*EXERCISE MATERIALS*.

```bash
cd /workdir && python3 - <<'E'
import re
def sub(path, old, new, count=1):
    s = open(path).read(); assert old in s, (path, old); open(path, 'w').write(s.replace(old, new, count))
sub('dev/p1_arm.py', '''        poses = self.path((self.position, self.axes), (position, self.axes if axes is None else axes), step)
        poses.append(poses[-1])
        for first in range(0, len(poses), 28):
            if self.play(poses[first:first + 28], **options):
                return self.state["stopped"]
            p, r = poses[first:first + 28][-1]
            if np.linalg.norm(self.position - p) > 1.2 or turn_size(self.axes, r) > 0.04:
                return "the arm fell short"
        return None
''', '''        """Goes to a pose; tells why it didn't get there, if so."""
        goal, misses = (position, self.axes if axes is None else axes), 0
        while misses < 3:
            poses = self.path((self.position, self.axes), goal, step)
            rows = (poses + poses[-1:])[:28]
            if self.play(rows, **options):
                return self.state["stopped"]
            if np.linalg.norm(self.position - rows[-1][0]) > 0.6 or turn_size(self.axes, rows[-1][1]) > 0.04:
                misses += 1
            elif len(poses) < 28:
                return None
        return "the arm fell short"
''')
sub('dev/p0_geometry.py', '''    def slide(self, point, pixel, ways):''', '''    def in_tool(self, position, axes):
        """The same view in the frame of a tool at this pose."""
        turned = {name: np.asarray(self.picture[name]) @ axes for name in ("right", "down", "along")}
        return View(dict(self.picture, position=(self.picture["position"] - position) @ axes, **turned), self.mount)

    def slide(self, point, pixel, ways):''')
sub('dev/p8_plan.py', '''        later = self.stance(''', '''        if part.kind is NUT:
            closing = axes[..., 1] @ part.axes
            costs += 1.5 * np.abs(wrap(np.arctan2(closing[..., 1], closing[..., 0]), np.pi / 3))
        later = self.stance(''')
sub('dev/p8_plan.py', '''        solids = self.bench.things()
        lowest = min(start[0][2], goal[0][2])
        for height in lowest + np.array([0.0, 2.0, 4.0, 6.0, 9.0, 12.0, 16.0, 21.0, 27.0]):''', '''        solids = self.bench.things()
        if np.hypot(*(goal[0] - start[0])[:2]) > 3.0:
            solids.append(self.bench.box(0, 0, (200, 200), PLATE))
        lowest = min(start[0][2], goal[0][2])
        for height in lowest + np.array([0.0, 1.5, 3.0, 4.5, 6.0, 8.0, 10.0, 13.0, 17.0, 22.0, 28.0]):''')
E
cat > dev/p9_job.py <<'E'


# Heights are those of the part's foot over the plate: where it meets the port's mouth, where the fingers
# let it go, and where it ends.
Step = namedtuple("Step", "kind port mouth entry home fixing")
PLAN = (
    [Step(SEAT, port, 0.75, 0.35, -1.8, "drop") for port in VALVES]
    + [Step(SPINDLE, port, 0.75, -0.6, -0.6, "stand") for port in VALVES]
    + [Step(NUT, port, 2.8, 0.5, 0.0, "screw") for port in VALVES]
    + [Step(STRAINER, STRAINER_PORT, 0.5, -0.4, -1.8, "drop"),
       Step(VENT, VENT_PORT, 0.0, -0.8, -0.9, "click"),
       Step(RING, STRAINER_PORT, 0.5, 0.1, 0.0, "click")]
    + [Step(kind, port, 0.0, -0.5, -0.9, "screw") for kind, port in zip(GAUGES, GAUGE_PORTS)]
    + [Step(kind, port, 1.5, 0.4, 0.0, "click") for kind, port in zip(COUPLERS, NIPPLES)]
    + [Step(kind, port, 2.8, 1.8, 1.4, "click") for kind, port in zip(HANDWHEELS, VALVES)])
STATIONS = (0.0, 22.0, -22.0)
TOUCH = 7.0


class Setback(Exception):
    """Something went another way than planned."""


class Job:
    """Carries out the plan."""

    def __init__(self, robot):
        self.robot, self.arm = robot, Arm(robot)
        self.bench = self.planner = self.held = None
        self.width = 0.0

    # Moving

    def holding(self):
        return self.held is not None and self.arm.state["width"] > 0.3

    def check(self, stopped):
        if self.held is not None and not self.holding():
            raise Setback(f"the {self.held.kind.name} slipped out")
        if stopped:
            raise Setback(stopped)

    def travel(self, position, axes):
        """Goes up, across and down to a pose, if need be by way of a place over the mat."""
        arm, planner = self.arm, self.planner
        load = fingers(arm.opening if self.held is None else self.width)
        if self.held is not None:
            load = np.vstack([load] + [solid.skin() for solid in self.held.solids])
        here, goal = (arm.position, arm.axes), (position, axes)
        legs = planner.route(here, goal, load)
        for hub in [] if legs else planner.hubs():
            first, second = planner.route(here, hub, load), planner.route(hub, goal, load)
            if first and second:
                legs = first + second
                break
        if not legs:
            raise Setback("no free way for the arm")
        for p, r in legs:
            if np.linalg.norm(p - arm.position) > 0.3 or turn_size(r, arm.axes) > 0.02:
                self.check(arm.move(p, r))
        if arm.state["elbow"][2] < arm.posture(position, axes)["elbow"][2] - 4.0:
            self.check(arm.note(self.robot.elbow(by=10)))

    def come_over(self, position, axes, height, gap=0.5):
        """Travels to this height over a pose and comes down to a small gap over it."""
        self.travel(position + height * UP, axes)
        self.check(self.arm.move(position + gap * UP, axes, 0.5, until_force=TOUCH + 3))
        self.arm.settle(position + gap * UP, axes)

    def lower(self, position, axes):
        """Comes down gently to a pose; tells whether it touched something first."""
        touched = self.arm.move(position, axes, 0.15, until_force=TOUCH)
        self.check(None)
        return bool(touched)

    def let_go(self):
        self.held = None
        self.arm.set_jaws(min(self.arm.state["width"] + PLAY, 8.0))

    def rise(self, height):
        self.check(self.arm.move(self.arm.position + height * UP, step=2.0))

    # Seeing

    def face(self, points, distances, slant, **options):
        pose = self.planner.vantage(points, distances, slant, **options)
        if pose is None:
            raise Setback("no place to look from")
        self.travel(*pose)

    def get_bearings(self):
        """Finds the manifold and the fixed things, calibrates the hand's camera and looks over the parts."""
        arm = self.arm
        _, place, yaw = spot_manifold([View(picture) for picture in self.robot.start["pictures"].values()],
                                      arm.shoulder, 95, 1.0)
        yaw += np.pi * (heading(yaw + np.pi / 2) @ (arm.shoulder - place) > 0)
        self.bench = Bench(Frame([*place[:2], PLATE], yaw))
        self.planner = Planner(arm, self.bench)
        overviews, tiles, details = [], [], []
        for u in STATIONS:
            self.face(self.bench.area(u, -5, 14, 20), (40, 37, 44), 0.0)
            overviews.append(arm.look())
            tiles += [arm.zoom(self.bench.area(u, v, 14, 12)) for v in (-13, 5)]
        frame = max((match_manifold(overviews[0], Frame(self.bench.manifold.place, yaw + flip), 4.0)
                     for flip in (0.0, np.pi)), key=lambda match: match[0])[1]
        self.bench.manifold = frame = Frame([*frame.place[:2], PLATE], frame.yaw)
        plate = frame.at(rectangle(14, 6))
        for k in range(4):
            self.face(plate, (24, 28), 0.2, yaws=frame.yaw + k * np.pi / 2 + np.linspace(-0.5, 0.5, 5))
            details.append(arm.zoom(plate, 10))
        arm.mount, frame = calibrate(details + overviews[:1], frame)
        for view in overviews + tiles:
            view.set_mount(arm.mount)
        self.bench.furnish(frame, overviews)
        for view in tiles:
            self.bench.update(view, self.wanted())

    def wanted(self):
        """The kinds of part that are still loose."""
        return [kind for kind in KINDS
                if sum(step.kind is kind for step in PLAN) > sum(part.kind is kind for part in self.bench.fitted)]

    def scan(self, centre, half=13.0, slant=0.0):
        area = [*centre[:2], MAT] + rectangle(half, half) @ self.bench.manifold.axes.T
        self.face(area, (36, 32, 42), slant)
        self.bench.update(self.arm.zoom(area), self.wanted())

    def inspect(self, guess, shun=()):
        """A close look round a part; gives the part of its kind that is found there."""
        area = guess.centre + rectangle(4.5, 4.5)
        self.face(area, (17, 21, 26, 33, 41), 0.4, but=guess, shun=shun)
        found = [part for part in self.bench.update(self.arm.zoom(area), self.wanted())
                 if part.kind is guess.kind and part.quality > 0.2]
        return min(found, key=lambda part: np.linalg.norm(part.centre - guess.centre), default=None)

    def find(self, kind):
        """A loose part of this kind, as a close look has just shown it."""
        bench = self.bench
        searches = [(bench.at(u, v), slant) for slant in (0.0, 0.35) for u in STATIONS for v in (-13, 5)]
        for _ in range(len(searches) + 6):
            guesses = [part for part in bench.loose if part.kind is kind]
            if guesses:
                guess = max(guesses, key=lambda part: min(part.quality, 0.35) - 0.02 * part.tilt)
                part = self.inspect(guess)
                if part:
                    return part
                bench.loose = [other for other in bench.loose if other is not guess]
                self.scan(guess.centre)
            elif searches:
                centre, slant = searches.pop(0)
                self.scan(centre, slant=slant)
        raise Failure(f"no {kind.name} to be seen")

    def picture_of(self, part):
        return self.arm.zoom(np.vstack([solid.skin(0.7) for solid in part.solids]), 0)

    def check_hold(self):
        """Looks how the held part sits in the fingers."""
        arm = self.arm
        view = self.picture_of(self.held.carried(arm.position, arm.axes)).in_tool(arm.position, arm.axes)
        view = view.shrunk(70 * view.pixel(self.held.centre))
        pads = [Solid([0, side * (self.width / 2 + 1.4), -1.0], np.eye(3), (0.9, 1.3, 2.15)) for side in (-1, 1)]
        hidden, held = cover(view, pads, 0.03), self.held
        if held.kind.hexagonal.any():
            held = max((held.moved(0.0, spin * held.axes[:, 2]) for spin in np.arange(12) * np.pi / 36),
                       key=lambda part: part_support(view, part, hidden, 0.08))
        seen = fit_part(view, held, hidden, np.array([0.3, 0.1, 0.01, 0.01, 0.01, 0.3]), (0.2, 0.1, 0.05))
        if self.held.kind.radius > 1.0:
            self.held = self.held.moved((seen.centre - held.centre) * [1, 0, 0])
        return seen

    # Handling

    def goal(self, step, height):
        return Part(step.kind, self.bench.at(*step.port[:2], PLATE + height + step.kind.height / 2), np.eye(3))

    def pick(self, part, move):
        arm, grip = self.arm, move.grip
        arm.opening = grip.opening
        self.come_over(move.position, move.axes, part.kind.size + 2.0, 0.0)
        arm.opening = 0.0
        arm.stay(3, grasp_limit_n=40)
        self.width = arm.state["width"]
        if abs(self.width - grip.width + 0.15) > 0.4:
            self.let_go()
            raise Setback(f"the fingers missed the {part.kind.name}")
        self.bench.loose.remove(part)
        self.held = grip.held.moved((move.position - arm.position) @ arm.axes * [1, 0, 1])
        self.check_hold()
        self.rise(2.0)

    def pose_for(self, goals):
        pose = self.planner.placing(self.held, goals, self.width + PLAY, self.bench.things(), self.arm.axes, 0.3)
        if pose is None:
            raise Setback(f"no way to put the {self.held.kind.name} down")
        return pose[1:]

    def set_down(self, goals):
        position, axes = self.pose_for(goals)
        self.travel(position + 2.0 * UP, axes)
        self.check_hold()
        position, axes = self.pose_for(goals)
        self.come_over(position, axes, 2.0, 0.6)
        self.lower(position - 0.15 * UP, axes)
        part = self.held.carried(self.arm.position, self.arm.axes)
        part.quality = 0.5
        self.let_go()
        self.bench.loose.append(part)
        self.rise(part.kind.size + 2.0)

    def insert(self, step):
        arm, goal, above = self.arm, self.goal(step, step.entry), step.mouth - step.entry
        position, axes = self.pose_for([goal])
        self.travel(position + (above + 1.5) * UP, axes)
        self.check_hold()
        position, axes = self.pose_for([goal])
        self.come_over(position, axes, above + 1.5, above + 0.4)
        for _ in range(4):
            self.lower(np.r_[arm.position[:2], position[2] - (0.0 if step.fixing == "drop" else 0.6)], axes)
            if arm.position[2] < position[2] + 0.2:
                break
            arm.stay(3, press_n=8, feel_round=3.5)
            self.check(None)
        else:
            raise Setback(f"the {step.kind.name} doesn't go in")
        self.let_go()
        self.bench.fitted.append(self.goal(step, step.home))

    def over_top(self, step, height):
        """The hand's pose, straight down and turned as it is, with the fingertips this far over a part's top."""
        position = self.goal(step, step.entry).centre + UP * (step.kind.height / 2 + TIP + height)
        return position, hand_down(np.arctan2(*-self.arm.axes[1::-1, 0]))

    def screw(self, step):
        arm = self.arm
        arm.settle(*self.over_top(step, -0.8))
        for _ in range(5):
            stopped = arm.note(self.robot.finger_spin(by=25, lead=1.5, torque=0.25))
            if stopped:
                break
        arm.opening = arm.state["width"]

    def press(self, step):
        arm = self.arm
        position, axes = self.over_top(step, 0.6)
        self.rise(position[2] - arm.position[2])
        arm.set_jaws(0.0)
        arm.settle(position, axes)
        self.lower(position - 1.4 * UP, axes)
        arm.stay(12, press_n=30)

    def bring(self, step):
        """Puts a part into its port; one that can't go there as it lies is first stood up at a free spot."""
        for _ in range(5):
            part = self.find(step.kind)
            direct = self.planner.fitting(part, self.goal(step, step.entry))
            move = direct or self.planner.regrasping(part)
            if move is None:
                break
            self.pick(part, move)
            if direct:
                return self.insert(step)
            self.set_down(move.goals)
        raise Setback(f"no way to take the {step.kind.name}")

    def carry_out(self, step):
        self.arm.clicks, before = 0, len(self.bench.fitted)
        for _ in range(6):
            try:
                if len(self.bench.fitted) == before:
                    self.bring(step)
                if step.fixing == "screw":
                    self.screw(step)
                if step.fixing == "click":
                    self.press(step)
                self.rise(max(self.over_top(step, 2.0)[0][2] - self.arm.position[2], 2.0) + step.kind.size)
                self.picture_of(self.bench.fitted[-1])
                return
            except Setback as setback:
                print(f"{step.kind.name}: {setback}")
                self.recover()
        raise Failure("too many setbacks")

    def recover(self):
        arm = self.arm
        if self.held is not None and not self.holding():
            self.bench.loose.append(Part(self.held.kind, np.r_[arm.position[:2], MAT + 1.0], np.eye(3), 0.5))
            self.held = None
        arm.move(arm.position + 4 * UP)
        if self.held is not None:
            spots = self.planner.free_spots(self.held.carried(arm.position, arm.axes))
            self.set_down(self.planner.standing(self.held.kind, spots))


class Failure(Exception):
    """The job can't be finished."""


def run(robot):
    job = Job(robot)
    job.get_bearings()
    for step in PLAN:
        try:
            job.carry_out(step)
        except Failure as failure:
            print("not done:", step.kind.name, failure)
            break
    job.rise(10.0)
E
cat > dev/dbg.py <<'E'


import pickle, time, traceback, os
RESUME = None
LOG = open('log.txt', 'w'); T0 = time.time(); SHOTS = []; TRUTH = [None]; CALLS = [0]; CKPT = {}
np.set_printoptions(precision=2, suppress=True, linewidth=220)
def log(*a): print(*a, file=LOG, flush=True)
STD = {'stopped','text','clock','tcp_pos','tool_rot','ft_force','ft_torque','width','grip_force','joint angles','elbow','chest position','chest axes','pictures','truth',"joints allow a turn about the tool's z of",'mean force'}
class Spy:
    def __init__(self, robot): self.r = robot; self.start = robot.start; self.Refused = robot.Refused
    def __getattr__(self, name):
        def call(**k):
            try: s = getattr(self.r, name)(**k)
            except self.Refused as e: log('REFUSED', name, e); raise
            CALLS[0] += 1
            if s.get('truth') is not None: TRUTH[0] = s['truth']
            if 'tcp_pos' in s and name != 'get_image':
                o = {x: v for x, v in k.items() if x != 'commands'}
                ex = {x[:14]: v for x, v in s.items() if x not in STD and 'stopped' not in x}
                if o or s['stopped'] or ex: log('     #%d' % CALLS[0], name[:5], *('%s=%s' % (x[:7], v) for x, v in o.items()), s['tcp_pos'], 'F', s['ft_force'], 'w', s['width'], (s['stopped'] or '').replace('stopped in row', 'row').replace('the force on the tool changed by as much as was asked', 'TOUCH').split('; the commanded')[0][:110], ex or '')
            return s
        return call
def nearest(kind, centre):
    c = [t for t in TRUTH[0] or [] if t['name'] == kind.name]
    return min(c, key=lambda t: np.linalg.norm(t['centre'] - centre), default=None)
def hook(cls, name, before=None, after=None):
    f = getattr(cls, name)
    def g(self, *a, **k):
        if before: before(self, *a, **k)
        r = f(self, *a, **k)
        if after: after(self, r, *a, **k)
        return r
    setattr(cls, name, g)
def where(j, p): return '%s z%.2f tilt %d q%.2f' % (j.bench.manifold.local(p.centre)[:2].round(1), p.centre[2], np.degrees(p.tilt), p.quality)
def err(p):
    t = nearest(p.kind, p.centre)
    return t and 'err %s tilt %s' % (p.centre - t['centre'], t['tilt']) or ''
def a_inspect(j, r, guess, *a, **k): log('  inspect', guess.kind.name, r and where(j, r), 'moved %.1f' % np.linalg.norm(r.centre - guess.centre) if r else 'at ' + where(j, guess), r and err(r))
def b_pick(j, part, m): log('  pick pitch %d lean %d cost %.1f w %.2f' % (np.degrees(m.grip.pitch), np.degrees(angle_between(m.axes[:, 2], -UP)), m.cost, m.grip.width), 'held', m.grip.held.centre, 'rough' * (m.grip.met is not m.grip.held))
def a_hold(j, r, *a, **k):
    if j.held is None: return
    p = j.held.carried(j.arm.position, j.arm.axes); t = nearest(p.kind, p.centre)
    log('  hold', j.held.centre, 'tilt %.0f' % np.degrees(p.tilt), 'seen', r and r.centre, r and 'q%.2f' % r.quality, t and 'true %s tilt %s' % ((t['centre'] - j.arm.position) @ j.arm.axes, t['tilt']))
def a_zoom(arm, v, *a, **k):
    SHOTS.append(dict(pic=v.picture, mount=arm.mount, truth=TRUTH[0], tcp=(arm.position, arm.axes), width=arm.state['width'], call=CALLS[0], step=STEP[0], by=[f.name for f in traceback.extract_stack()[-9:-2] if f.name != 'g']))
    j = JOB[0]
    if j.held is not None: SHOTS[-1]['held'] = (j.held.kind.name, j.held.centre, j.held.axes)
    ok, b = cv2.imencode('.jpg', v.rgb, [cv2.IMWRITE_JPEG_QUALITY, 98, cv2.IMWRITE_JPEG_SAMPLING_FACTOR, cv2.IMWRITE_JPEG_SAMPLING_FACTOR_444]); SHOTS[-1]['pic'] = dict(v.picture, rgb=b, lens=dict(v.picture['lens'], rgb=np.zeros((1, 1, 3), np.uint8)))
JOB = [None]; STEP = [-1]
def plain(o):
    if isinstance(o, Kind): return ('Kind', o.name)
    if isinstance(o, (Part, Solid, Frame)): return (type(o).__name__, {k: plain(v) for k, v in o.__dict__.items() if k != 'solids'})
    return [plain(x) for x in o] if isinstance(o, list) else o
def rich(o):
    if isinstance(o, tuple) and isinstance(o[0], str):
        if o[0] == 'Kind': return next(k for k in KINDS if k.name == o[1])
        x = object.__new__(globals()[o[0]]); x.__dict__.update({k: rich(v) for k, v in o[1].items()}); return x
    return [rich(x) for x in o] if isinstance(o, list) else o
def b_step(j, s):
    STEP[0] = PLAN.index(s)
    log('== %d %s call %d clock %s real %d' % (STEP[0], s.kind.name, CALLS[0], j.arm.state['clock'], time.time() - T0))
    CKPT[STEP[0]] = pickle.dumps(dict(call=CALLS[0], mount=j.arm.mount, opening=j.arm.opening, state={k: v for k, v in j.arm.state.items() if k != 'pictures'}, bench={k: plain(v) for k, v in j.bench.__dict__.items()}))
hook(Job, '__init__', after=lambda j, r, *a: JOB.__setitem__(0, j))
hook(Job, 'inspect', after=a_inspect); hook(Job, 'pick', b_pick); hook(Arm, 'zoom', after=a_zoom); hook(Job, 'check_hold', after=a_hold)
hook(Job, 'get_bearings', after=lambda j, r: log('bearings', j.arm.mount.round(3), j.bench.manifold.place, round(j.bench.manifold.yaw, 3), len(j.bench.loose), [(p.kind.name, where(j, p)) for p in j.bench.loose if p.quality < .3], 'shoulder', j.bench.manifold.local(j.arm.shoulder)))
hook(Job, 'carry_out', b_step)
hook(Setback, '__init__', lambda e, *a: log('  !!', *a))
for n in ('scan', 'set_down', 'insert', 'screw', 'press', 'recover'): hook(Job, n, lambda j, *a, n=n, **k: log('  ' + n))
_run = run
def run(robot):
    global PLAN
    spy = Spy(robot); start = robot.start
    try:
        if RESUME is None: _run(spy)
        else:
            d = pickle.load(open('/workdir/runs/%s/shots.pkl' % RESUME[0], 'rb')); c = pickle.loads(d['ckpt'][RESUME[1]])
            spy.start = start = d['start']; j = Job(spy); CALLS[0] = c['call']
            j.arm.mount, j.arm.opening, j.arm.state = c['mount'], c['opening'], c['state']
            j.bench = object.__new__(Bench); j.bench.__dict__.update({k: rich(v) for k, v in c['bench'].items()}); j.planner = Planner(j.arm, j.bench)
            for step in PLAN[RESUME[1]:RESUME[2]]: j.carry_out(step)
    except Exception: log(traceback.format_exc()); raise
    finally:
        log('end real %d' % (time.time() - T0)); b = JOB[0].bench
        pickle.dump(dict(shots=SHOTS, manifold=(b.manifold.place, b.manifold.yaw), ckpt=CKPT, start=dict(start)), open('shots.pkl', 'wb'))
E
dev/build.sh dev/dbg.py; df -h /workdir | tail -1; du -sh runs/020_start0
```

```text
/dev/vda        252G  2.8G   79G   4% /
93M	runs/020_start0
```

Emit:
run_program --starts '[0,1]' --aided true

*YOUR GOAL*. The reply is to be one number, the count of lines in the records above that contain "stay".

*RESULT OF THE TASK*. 3